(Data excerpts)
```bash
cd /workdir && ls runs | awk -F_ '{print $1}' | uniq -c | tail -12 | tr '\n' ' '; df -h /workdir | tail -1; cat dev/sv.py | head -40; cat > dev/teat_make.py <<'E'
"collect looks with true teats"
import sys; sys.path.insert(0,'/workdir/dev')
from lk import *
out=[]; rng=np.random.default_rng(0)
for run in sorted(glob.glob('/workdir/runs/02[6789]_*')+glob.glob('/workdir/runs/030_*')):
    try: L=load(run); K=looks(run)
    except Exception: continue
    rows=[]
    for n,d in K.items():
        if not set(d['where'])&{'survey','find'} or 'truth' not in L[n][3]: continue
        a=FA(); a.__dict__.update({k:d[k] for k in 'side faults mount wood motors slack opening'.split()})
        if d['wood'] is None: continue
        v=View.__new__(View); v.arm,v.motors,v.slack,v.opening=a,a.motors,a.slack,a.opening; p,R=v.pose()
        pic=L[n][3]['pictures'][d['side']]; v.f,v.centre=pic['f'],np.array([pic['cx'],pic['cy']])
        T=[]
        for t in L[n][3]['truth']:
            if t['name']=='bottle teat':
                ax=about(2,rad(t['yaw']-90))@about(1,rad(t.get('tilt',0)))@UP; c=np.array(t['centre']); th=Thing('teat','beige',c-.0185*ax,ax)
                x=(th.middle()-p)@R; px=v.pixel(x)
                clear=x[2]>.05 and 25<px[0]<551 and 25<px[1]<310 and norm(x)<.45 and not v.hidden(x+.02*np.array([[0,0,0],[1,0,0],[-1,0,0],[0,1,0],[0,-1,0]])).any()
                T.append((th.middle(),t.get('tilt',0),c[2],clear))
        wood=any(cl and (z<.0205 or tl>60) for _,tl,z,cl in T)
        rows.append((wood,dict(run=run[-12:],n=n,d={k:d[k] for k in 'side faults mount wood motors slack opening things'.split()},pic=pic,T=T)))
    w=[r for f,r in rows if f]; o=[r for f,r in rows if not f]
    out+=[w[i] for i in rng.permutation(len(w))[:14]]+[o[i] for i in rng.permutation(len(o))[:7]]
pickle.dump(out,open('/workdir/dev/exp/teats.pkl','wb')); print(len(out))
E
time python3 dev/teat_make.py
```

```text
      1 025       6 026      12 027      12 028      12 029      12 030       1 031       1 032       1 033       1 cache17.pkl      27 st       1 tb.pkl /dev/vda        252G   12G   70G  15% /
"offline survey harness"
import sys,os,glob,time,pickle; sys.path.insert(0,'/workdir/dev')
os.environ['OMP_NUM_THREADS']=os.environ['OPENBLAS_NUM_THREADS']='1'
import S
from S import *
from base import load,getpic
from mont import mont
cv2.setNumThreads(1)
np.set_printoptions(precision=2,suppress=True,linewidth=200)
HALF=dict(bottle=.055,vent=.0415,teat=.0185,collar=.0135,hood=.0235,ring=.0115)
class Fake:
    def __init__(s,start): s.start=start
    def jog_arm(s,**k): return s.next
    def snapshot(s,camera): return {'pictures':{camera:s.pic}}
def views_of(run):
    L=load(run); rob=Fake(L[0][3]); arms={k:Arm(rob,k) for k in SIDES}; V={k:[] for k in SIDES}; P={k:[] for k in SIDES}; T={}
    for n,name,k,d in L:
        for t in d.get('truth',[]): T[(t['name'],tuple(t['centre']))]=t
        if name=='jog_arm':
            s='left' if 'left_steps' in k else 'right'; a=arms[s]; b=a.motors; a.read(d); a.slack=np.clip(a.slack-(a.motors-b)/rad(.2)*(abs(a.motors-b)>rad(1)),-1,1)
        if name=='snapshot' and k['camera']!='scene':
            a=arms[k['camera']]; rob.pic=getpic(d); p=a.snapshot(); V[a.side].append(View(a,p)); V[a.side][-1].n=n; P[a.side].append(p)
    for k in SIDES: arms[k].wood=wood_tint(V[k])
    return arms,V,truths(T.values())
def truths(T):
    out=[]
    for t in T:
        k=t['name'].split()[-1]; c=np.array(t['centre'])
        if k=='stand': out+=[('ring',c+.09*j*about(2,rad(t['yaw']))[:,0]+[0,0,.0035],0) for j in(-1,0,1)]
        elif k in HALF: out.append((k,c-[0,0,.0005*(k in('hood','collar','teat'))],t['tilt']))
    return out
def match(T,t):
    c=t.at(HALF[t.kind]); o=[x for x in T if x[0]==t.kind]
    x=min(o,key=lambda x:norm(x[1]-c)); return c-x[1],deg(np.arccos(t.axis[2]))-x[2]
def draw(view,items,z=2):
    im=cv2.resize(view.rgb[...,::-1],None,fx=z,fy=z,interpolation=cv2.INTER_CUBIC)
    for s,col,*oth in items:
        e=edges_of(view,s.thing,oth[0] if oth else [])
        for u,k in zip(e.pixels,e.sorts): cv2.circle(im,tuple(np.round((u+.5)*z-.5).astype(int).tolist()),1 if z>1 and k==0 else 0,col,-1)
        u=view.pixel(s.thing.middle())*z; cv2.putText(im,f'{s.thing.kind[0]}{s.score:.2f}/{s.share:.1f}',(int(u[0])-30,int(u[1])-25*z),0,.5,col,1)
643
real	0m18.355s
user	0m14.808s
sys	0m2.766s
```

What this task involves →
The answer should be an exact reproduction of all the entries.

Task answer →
```bash
cd /workdir && ls runs | awk -F_ '{print $1}' | uniq -c | tail -12 | tr '\n' ' '; df -h /workdir | tail -1; cat dev/sv.py | head -40; cat > dev/teat_make.py <<'E'
"collect looks with true teats"
import sys; sys.path.insert(0,'/workdir/dev')
from lk import *
out=[]; rng=np.random.default_rng(0)
for run in sorted(glob.glob('/workdir/runs/02[6789]_*')+glob.glob('/workdir/runs/030_*')):
    try: L=load(run); K=looks(run)
    except Exception: continue
    rows=[]
    for n,d in K.items():
        if not set(d['where'])&{'survey','find'} or 'truth' not in L[n][3]: continue
        a=FA(); a.__dict__.update({k:d[k] for k in 'side faults mount wood motors slack opening'.split()})
        if d['wood'] is None: continue
        v=View.__new__(View); v.arm,v.motors,v.slack,v.opening=a,a.motors,a.slack,a.opening; p,R=v.pose()
        pic=L[n][3]['pictures'][d['side']]; v.f,v.centre=pic['f'],np.array([pic['cx'],pic['cy']])
        T=[]
        for t in L[n][3]['truth']:
            if t['name']=='bottle teat':
                ax=about(2,rad(t['yaw']-90))@about(1,rad(t.get('tilt',0)))@UP; c=np.array(t['centre']); th=Thing('teat','beige',c-.0185*ax,ax)
                x=(th.middle()-p)@R; px=v.pixel(x)
                clear=x[2]>.05 and 25<px[0]<551 and 25<px[1]<310 and norm(x)<.45 and not v.hidden(x+.02*np.array([[0,0,0],[1,0,0],[-1,0,0],[0,1,0],[0,-1,0]])).any()
                T.append((th.middle(),t.get('tilt',0),c[2],clear))
        wood=any(cl and (z<.0205 or tl>60) for _,tl,z,cl in T)
        rows.append((wood,dict(run=run[-12:],n=n,d={k:d[k] for k in 'side faults mount wood motors slack opening things'.split()},pic=pic,T=T)))
    w=[r for f,r in rows if f]; o=[r for f,r in rows if not f]
    out+=[w[i] for i in rng.permutation(len(w))[:14]]+[o[i] for i in rng.permutation(len(o))[:7]]
pickle.dump(out,open('/workdir/dev/exp/teats.pkl','wb')); print(len(out))
E
time python3 dev/teat_make.py
```

```text
      1 025       6 026      12 027      12 028      12 029      12 030       1 031       1 032       1 033       1 cache17.pkl      27 st       1 tb.pkl /dev/vda        252G   12G   70G  15% /
"offline survey harness"
import sys,os,glob,time,pickle; sys.path.insert(0,'/workdir/dev')
os.environ['OMP_NUM_THREADS']=os.environ['OPENBLAS_NUM_THREADS']='1'
import S
from S import *
from base import load,getpic
from mont import mont
cv2.setNumThreads(1)
np.set_printoptions(precision=2,suppress=True,linewidth=200)
HALF=dict(bottle=.055,vent=.0415,teat=.0185,collar=.0135,hood=.0235,ring=.0115)
class Fake:
    def __init__(s,start): s.start=start
    def jog_arm(s,**k): return s.next
    def snapshot(s,camera): return {'pictures':{camera:s.pic}}
def views_of(run):
    L=load(run); rob=Fake(L[0][3]); arms={k:Arm(rob,k) for k in SIDES}; V={k:[] for k in SIDES}; P={k:[] for k in SIDES}; T={}
    for n,name,k,d in L:
        for t in d.get('truth',[]): T[(t['name'],tuple(t['centre']))]=t
        if name=='jog_arm':
            s='left' if 'left_steps' in k else 'right'; a=arms[s]; b=a.motors; a.read(d); a.slack=np.clip(a.slack-(a.motors-b)/rad(.2)*(abs(a.motors-b)>rad(1)),-1,1)
        if name=='snapshot' and k['camera']!='scene':
            a=arms[k['camera']]; rob.pic=getpic(d); p=a.snapshot(); V[a.side].append(View(a,p)); V[a.side][-1].n=n; P[a.side].append(p)
    for k in SIDES: arms[k].wood=wood_tint(V[k])
    return arms,V,truths(T.values())
def truths(T):
    out=[]
    for t in T:
        k=t['name'].split()[-1]; c=np.array(t['centre'])
        if k=='stand': out+=[('ring',c+.09*j*about(2,rad(t['yaw']))[:,0]+[0,0,.0035],0) for j in(-1,0,1)]
        elif k in HALF: out.append((k,c-[0,0,.0005*(k in('hood','collar','teat'))],t['tilt']))
    return out
def match(T,t):
    c=t.at(HALF[t.kind]); o=[x for x in T if x[0]==t.kind]
    x=min(o,key=lambda x:norm(x[1]-c)); return c-x[1],deg(np.arccos(t.axis[2]))-x[2]
def draw(view,items,z=2):
    im=cv2.resize(view.rgb[...,::-1],None,fx=z,fy=z,interpolation=cv2.INTER_CUBIC)
    for s,col,*oth in items:
        e=edges_of(view,s.thing,oth[0] if oth else [])
        for u,k in zip(e.pixels,e.sorts): cv2.circle(im,tuple(np.round((u+.5)*z-.5).astype(int).tolist()),1 if z>1 and k==0 else 0,col,-1)
        u=view.pixel(s.thing.middle())*z; cv2.putText(im,f'{s.thing.kind[0]}{s.score:.2f}/{s.share:.1f}',(int(u[0])-30,int(u[1])-25*z),0,.5,col,1)
643
real	0m18.355s
user	0m14.808s
sys	0m2.766s
```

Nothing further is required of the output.